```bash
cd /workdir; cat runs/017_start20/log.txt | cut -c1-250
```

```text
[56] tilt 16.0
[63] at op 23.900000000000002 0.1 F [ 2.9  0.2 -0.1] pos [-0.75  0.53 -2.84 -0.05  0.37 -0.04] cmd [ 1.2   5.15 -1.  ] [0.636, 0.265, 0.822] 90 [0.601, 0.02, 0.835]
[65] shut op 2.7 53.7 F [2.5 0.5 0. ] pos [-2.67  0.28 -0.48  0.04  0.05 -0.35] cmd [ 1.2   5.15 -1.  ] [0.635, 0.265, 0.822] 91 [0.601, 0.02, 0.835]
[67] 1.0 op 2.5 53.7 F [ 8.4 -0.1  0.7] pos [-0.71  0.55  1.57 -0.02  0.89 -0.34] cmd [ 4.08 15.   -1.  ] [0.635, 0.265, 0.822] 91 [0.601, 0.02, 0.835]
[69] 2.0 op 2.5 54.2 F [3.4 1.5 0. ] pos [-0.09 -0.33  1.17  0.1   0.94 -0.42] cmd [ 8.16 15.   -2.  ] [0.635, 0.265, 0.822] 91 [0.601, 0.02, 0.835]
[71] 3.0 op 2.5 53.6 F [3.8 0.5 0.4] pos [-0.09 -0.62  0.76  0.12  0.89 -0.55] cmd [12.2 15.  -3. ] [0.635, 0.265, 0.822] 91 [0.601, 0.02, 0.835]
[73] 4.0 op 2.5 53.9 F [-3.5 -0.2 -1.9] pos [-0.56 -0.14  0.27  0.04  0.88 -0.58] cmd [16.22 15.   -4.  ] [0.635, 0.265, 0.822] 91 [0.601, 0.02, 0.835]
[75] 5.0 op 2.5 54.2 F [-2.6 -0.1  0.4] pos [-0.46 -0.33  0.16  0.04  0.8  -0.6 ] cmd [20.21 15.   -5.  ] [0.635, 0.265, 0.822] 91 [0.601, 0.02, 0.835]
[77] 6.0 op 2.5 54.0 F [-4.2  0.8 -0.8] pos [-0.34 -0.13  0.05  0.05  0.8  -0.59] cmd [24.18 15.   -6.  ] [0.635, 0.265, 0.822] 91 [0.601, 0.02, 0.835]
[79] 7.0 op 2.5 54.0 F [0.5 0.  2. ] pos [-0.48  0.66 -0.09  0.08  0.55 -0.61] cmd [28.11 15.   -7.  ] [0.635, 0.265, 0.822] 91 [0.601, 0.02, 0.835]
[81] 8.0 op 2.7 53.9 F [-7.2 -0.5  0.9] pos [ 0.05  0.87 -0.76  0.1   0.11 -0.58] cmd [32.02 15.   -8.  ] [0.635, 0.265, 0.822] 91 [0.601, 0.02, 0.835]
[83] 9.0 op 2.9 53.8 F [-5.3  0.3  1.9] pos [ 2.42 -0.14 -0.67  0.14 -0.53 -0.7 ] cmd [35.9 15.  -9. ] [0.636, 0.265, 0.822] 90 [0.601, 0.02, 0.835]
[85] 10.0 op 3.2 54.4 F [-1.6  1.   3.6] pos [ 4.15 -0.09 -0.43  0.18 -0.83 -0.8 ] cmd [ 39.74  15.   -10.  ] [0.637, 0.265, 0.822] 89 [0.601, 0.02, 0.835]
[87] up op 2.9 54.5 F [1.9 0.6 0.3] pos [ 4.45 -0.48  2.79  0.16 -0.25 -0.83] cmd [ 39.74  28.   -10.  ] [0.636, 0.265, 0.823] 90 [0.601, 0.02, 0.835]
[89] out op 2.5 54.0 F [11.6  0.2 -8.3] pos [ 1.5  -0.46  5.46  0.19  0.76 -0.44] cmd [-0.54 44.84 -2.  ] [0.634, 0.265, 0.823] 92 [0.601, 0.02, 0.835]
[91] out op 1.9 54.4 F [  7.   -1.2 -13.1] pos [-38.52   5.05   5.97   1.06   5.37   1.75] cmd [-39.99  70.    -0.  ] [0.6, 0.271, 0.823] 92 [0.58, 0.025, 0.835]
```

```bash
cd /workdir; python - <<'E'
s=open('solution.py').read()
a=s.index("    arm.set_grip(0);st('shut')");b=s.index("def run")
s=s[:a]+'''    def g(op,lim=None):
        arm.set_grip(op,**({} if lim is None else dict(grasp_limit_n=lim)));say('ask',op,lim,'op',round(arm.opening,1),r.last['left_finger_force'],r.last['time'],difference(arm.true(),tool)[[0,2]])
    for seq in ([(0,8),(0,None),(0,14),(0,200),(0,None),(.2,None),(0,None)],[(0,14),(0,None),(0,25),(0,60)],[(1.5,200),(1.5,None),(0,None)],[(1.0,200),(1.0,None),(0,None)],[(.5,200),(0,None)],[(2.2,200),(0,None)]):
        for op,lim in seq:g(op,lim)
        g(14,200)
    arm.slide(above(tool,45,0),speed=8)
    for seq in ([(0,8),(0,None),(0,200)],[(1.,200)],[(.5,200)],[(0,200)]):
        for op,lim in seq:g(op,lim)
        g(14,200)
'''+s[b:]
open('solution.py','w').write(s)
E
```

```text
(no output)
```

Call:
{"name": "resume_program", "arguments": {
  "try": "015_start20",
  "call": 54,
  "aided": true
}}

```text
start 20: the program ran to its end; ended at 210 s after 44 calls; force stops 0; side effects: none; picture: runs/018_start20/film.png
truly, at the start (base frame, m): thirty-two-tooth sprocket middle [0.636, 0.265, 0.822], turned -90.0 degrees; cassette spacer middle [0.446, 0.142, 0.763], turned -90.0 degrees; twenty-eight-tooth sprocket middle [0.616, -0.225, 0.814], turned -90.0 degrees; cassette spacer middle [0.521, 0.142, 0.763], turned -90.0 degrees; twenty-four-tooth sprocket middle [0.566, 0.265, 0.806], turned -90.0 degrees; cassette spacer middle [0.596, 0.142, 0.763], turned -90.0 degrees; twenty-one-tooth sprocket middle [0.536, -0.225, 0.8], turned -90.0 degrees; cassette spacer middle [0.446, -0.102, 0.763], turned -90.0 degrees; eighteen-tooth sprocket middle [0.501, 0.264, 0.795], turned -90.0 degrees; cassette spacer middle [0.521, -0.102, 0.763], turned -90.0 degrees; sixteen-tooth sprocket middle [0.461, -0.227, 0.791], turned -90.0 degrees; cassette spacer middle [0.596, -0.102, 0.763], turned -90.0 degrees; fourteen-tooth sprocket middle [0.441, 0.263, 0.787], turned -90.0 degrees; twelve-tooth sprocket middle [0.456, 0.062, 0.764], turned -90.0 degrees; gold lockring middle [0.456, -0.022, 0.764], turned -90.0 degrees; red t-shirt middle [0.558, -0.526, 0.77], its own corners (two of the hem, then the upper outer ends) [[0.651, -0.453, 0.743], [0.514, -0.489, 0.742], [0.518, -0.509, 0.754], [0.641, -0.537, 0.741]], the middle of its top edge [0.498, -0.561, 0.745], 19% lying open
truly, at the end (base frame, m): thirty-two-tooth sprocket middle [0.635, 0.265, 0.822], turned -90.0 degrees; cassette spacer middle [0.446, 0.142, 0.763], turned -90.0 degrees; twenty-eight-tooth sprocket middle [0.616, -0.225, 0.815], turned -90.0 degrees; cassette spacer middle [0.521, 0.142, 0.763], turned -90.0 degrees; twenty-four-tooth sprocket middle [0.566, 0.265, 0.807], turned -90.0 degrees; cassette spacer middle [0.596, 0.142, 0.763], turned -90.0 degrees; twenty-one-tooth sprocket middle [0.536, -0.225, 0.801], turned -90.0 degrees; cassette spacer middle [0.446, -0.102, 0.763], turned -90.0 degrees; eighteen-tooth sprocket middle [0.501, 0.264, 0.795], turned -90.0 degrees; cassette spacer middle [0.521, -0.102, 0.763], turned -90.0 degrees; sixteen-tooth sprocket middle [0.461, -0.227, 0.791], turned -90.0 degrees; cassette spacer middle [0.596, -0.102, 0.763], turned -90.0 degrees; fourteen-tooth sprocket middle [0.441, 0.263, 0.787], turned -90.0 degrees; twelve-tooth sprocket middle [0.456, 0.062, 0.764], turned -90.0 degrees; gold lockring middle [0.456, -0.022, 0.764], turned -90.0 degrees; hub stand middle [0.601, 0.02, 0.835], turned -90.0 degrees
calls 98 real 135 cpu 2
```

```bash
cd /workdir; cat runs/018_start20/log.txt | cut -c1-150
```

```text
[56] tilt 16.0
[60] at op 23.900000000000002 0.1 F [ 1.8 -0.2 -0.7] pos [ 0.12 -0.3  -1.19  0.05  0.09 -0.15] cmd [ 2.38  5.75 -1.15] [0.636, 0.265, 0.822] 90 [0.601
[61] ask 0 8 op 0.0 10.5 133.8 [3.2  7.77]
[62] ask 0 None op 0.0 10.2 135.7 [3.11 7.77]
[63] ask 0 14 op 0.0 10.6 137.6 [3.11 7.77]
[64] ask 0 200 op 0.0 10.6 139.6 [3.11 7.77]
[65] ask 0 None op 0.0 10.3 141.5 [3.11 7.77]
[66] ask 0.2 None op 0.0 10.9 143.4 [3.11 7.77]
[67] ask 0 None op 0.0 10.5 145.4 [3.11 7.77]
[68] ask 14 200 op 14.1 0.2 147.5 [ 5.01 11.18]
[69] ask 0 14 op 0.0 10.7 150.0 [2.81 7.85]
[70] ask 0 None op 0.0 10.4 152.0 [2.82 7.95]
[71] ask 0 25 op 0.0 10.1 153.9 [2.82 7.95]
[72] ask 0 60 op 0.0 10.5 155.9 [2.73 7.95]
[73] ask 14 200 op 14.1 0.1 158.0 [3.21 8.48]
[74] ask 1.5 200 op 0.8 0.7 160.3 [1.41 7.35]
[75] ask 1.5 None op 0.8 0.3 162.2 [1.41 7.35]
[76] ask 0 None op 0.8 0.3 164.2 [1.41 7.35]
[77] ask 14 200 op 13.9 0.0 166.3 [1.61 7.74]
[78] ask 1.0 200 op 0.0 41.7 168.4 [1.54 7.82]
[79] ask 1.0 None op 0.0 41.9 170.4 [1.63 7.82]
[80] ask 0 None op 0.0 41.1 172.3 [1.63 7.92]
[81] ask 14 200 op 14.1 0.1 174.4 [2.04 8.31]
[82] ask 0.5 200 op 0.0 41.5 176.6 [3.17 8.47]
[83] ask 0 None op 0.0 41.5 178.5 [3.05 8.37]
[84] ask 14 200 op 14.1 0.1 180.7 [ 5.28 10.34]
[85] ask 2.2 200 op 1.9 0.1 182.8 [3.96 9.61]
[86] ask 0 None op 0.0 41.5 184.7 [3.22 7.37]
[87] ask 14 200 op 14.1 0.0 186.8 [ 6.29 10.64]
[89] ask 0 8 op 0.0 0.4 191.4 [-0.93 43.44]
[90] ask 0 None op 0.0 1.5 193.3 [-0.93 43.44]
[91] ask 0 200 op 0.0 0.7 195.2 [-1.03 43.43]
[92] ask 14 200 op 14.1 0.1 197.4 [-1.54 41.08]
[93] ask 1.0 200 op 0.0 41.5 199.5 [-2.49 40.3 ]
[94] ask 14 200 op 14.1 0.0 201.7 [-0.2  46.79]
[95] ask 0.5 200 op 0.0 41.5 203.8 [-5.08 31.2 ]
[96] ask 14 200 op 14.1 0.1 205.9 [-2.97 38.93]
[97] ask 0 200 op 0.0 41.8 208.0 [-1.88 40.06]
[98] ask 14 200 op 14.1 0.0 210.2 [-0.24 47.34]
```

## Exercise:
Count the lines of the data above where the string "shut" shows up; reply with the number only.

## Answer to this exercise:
2